The location was no coincidence either – Birlestik-2024 took place in  the Caspian Sea region. All five countries are part of the “Middle Corridor” transport route through the Caspian Sea connecting the region with Europe by bypassing Russia. Joint military exercises show that the Central Asian countries and Azerbaijan are seeking to resolve security issues in the region on their own.

These initiatives could have important long-term implications for strengthening regional security integration – unless a neighboring power again tries to interfere in the process. 

This has happened before. In independence, large-scale agreements were concluded among the Central Asian states, which led to the creation of integration organizations and structures in Central Asia, including the Central Asian Cooperation Organization (CACO) and the Council of Defense Ministers. However, the downside of this process was that these steps faced competition from powerful neighbors. Russia focused on promoting the Collective Security Treaty Organization (CSTO) under its control, while China concentrated on developing the Shanghai Cooperation Organization (SCO). Finally, in 2004, Russia joined CACO. As a result, a year later, in 2005, at the CACO summit in St. Petersburg, the organization disappeared, merging with a new Russian project, the Eurasian Economic Community. 

Perhaps this history is why, almost two decades, some Central Asian states are still cautious about the institutionalization of regional integration efforts. 

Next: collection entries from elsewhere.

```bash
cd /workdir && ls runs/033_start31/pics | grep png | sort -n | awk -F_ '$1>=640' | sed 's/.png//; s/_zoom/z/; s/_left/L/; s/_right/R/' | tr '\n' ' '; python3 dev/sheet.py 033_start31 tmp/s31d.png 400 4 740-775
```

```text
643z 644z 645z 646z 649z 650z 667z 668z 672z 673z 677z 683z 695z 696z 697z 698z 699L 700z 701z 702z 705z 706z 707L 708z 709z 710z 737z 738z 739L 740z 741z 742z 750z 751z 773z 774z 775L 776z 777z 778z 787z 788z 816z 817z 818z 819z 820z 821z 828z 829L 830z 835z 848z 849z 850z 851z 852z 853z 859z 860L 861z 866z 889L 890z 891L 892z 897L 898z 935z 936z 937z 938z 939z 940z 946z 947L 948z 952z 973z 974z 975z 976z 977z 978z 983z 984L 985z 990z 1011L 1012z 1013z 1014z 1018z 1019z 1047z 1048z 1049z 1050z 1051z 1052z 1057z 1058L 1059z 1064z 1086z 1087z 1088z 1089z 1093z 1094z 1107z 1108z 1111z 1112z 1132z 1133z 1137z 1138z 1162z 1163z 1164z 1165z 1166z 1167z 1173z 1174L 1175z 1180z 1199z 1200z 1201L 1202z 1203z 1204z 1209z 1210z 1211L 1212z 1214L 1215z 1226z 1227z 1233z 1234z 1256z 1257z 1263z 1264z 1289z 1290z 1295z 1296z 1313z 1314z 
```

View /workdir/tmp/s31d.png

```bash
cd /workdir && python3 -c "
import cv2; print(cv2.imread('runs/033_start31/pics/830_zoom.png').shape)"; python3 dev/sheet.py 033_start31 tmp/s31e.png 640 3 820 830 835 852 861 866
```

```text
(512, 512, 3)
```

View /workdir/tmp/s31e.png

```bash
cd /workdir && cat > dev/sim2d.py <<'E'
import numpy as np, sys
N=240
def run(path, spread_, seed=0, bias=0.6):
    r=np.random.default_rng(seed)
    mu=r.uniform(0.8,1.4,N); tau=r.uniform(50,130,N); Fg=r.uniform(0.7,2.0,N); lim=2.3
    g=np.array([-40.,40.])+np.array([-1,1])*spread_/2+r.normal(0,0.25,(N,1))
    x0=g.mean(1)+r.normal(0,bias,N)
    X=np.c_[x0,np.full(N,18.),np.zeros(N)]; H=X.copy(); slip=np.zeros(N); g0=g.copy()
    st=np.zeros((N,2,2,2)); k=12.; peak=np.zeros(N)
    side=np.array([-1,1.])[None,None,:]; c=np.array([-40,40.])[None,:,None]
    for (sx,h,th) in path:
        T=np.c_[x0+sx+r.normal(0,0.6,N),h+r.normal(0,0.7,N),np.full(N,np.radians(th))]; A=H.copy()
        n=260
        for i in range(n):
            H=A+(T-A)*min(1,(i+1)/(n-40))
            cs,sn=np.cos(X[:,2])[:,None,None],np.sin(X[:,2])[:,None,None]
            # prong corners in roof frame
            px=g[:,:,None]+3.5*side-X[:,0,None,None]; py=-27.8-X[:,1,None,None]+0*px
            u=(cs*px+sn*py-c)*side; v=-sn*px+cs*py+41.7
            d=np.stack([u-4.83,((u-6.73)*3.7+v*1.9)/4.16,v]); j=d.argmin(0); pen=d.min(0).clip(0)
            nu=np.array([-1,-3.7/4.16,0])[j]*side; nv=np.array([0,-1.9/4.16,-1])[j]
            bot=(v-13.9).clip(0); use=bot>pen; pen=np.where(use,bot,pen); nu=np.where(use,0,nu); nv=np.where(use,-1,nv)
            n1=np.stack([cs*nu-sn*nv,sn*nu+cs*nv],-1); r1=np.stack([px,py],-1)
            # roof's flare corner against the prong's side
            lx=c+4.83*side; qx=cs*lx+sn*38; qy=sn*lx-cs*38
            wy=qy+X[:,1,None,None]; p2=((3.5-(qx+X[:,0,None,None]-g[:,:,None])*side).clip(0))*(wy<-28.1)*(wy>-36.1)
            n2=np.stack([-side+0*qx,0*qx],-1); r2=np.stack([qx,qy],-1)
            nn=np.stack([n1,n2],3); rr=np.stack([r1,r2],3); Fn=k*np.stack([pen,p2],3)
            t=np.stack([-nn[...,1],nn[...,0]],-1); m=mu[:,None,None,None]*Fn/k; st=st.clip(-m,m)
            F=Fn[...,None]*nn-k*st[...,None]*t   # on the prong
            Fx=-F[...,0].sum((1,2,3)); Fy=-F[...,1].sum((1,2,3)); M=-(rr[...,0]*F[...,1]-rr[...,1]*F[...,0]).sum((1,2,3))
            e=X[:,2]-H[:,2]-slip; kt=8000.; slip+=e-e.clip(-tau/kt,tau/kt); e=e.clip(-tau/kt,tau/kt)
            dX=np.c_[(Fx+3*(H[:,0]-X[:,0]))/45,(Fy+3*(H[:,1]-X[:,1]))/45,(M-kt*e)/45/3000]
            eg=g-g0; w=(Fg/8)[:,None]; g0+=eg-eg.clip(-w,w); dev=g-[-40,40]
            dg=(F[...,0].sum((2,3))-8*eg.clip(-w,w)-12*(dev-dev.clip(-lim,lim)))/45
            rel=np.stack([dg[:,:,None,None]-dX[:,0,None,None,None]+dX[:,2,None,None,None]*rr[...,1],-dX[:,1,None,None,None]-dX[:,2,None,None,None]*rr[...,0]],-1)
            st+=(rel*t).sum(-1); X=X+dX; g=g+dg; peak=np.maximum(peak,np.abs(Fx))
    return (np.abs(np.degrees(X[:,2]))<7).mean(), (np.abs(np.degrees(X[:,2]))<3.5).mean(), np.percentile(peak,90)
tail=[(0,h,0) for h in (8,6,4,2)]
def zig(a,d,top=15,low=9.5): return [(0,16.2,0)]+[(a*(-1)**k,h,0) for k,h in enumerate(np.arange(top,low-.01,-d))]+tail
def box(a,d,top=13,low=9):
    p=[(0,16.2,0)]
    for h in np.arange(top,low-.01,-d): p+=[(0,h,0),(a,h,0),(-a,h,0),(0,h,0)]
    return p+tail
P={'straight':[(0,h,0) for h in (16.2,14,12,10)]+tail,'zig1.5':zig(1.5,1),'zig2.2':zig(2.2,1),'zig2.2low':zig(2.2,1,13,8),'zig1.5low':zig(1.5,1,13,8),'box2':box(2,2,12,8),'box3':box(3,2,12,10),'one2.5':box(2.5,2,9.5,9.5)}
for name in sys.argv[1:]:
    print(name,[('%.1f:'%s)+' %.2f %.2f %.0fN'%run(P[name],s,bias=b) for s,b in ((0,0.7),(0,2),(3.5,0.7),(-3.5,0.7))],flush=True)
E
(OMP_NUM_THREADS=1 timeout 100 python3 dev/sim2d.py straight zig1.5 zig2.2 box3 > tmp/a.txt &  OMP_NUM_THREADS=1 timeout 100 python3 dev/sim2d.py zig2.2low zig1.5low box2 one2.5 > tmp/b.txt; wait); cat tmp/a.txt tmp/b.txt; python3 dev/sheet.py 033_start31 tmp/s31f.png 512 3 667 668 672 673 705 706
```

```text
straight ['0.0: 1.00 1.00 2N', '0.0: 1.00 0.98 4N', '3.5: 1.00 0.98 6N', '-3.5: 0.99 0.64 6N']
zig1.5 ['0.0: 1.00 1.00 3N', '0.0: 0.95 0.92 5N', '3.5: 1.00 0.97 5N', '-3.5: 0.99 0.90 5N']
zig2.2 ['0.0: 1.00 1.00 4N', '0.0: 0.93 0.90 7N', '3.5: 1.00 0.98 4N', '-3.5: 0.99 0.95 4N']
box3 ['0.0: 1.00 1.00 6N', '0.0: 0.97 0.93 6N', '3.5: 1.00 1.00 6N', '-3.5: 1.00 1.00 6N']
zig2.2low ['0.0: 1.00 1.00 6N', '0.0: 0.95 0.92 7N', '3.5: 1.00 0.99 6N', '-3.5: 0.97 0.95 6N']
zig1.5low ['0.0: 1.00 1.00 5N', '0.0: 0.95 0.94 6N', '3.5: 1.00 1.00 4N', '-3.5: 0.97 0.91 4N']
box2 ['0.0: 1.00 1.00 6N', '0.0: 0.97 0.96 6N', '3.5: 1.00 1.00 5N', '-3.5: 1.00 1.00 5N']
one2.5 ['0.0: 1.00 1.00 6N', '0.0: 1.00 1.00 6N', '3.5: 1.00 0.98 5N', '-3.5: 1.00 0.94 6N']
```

The creation of a regional organization may once again raise unfounded suspicions in the Kremlin and prompt efforts at involvement or interference.  However, the pressing problems in the region, such as border and territorial disputes, transport corridor security, and risks of extremism and terrorism, require urgent solutions that regional states are best equipped to pioneer. It is therefore important for countries in the Central Asian region to focus on building functional institutions of cooperation even if, for the time being, they continue to avoid institutionalization.

Astana intends to seize the present window of opportunity to launch a new cycle of regional cooperation by proposing a detailed “Central Asia – 2040” strategy at the Sixth Consultative Meeting of Central Asian Countries on August 9, 2024.

Kazakhstan seeks to build a network of bilateral and multilateral agreements with the regional states of Central Asia to consolidate and deepen relations. All these steps could lead to the strengthening of Central Asia’s international subjectivity. 

In July 2022, the five Central Asian presidents considered a “Treaty of Friendship, Good Neighborliness and Cooperation for the Development of Central Asia in the 21st Century” at their summit in Kyrgyzstan, but Tajikistan and Turkmenistan refrained from signing on. 

Kazakhstan hopes at the upcoming meeting is to persuade the two to join the friendship treaty so that it can enter into force. Such a treaty would indeed be a political platform for future unification.